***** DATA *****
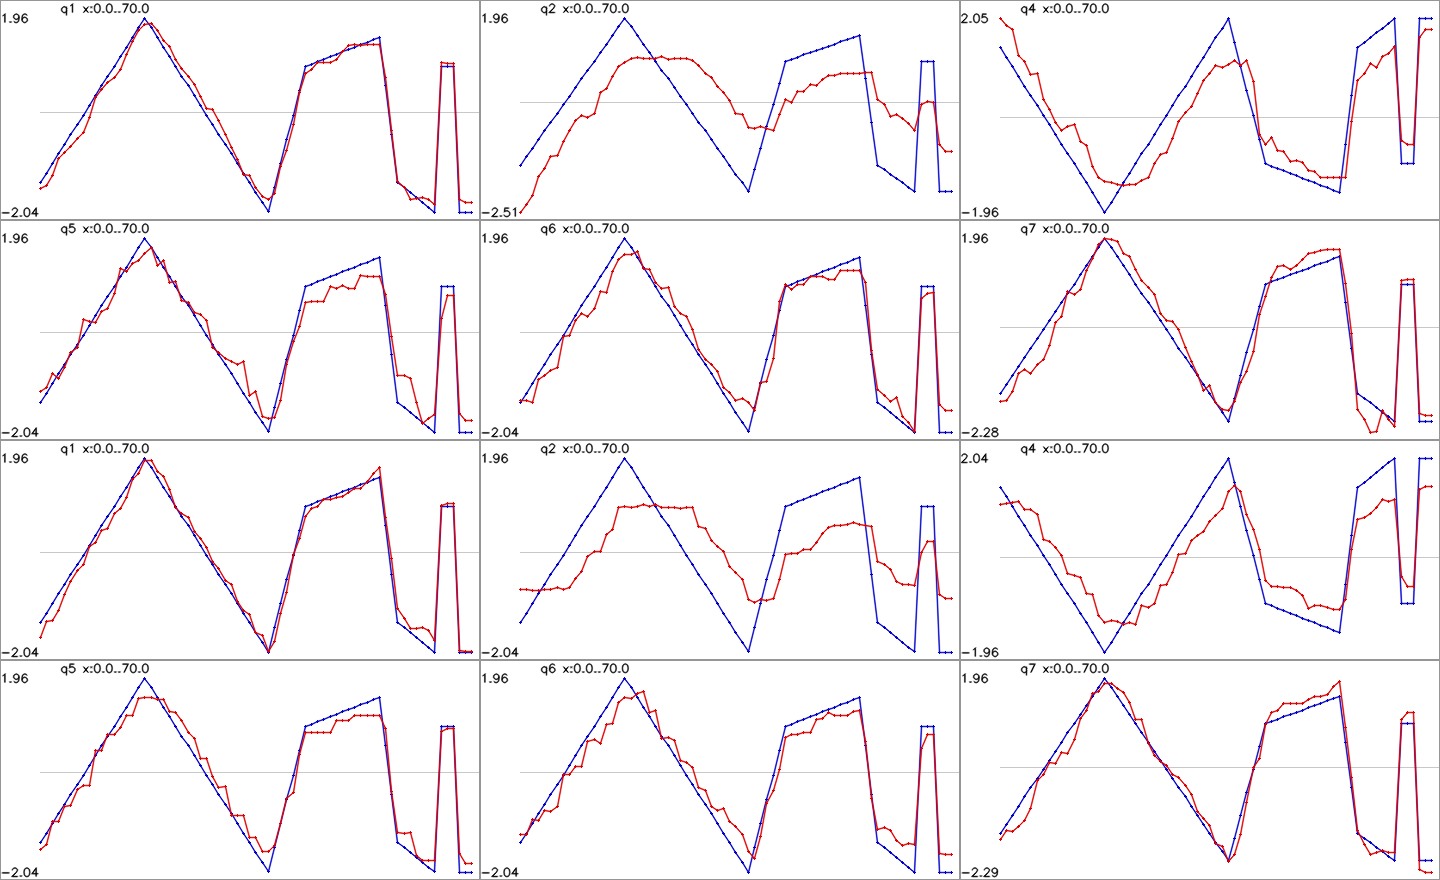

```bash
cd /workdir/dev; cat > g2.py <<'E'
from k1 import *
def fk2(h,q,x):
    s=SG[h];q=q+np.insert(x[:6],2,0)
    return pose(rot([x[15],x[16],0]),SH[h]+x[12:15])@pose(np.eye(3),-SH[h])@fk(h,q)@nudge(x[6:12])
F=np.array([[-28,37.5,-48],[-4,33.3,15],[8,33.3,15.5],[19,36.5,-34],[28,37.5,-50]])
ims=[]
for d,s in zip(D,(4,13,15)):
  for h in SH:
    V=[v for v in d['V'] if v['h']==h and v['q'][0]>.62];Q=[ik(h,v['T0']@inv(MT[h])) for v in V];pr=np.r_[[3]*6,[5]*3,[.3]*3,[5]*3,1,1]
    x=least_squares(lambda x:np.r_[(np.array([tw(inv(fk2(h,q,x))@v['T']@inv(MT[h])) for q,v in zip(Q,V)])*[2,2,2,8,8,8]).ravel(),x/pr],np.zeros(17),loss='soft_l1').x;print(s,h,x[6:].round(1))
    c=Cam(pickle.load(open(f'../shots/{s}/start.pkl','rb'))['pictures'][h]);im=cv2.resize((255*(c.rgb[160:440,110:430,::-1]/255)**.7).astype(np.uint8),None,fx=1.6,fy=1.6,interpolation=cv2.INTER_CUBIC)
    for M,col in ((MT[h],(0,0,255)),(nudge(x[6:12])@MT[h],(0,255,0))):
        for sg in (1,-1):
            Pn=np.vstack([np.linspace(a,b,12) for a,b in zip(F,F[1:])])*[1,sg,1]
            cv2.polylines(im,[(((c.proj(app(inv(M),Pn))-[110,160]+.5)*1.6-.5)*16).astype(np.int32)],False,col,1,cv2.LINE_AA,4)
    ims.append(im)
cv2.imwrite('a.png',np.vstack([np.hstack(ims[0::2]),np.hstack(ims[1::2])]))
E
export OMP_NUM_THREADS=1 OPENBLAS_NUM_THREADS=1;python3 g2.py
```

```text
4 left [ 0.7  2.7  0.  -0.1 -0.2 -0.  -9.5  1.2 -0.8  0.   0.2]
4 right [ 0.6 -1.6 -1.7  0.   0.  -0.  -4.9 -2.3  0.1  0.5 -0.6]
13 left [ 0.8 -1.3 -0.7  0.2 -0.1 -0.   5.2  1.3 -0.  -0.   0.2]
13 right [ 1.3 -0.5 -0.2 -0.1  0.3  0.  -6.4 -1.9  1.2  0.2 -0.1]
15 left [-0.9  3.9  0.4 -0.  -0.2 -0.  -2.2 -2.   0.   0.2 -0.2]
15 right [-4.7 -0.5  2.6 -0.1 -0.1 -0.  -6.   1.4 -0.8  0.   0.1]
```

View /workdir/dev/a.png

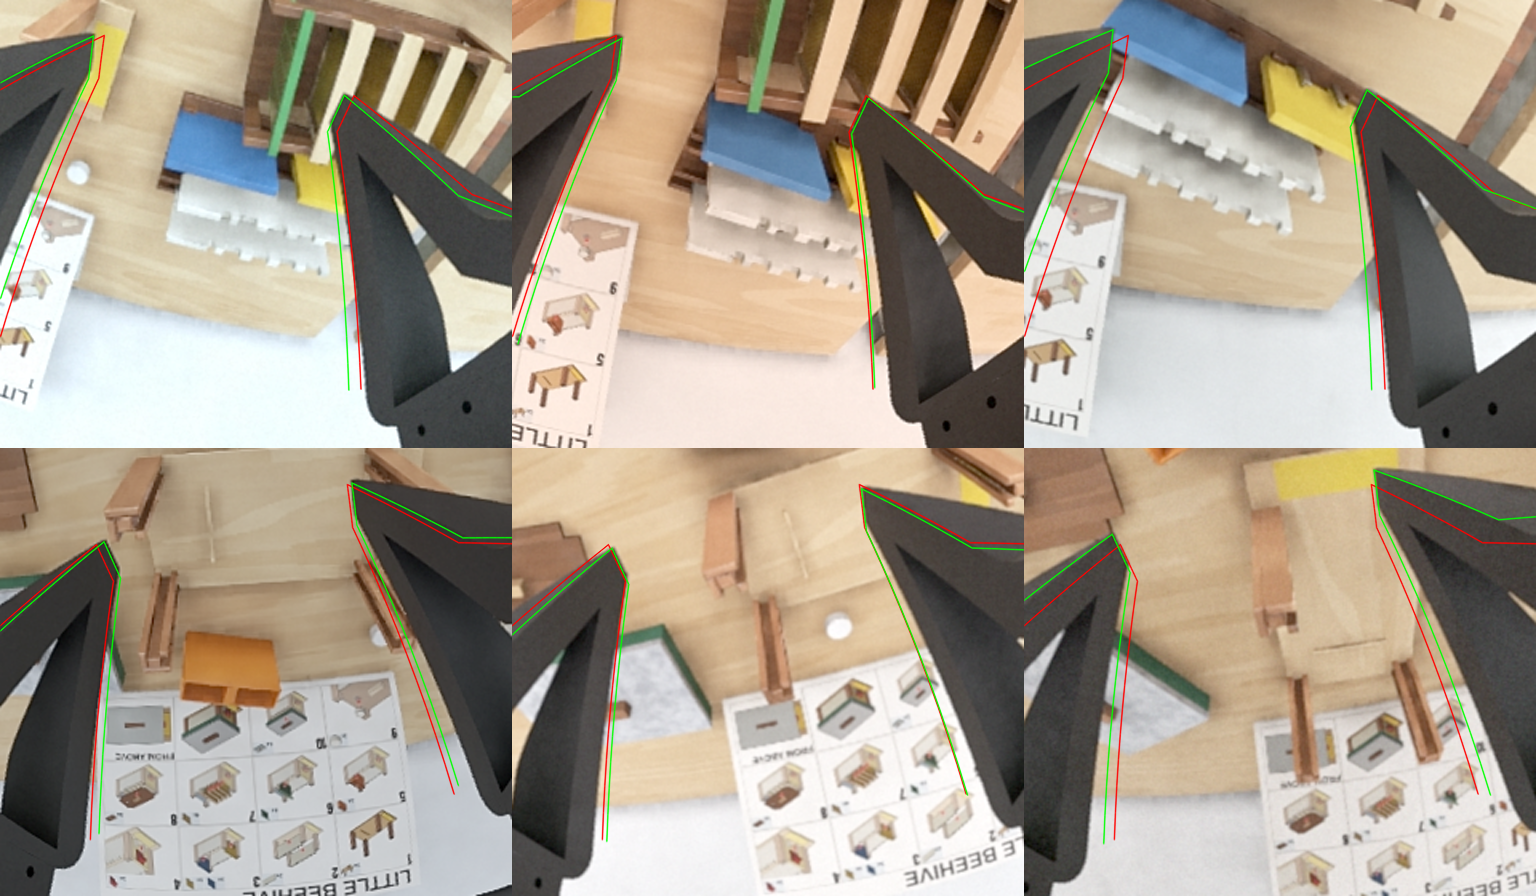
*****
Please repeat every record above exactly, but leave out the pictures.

```bash
cd /workdir/dev; cat > g2.py <<'E'
from k1 import *
def fk2(h,q,x):
    s=SG[h];q=q+np.insert(x[:6],2,0)
    return pose(rot([x[15],x[16],0]),SH[h]+x[12:15])@pose(np.eye(3),-SH[h])@fk(h,q)@nudge(x[6:12])
F=np.array([[-28,37.5,-48],[-4,33.3,15],[8,33.3,15.5],[19,36.5,-34],[28,37.5,-50]])
ims=[]
for d,s in zip(D,(4,13,15)):
  for h in SH:
    V=[v for v in d['V'] if v['h']==h and v['q'][0]>.62];Q=[ik(h,v['T0']@inv(MT[h])) for v in V];pr=np.r_[[3]*6,[5]*3,[.3]*3,[5]*3,1,1]
    x=least_squares(lambda x:np.r_[(np.array([tw(inv(fk2(h,q,x))@v['T']@inv(MT[h])) for q,v in zip(Q,V)])*[2,2,2,8,8,8]).ravel(),x/pr],np.zeros(17),loss='soft_l1').x;print(s,h,x[6:].round(1))
    c=Cam(pickle.load(open(f'../shots/{s}/start.pkl','rb'))['pictures'][h]);im=cv2.resize((255*(c.rgb[160:440,110:430,::-1]/255)**.7).astype(np.uint8),None,fx=1.6,fy=1.6,interpolation=cv2.INTER_CUBIC)
    for M,col in ((MT[h],(0,0,255)),(nudge(x[6:12])@MT[h],(0,255,0))):
        for sg in (1,-1):
            Pn=np.vstack([np.linspace(a,b,12) for a,b in zip(F,F[1:])])*[1,sg,1]
            cv2.polylines(im,[(((c.proj(app(inv(M),Pn))-[110,160]+.5)*1.6-.5)*16).astype(np.int32)],False,col,1,cv2.LINE_AA,4)
    ims.append(im)
cv2.imwrite('a.png',np.vstack([np.hstack(ims[0::2]),np.hstack(ims[1::2])]))
E
export OMP_NUM_THREADS=1 OPENBLAS_NUM_THREADS=1;python3 g2.py
```

```text
4 left [ 0.7  2.7  0.  -0.1 -0.2 -0.  -9.5  1.2 -0.8  0.   0.2]
4 right [ 0.6 -1.6 -1.7  0.   0.  -0.  -4.9 -2.3  0.1  0.5 -0.6]
13 left [ 0.8 -1.3 -0.7  0.2 -0.1 -0.   5.2  1.3 -0.  -0.   0.2]
13 right [ 1.3 -0.5 -0.2 -0.1  0.3  0.  -6.4 -1.9  1.2  0.2 -0.1]
15 left [-0.9  3.9  0.4 -0.  -0.2 -0.  -2.2 -2.   0.   0.2 -0.2]
15 right [-4.7 -0.5  2.6 -0.1 -0.1 -0.  -6.   1.4 -0.8  0.   0.1]
```

View /workdir/dev/a.png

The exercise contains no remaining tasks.